Like any alcohol consumer will tell you, the more you drink the nastier the hangover will be, and perhaps the taxman should take a lesson here as well.
For years, alcohol has been the go to area for sin taxes and inflation adjustments with every budget cycle marked as a nightmare for alcohol manufacturers as the taxman almost certainly moves to effect higher taxes on beer, wines, and spirits.
For policymakers, years of raiding alcoholics until the intoxicant became the most expensive in Kenya compared to regional peers was a good policy meant to stop the harm of alcohol in productivity, health outcomes and gender violence.
Policymakers also loved alcohol tax because consumers have been showing just how Kenyans elasticity to price shocks can be stretched without limit.
But this assumption has come to an end perhaps signaling what officials should anticipate as they go ham on increasing all manner of taxes.
The government lost Kes1.3 billion in excise revenue on beer alone in 2022 due to tax increases, data from Economic Survey 2023 shows.
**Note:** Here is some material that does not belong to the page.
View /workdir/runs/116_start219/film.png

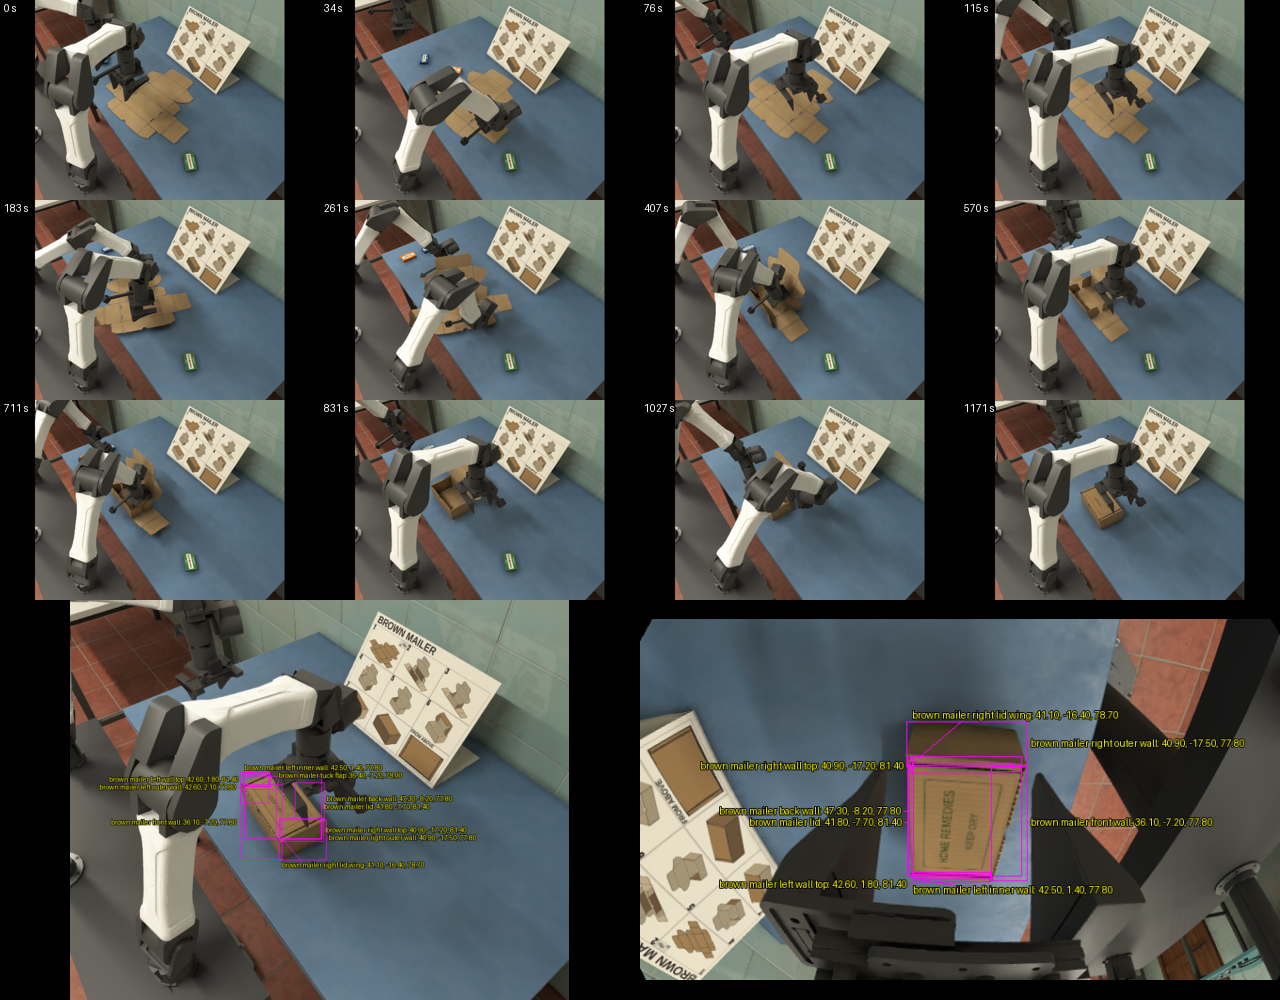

Kenya earned Kes27.3 billion from excise duty on beer last year, a reduction from the Kes28.6 billion collected from the product in 2021.
In the year under focus, excise from spirits went up by Kes1.97 billion to Kes18.96 billion signaling the changing preference for spirits over beer in the Kenyan market.
Tabled before the National Assembly on 4 May 2023, the government steered clear of further excise increases targeting alcohol for the first time in five years in the Finance Bill 2023.
Instead, the Bill seeks to introduce a new rate of excise duty on fees charged on the advertisement on television, print media, billboards, and radio stations on alcoholic beverages, betting, gaming, lotteries, and prize competitions which is now set at the rate of 15 percent.
The proposed fees will be part of the government’s stricter regulations on betting, gaming, and their advertisement together with that of alcoholic beverages.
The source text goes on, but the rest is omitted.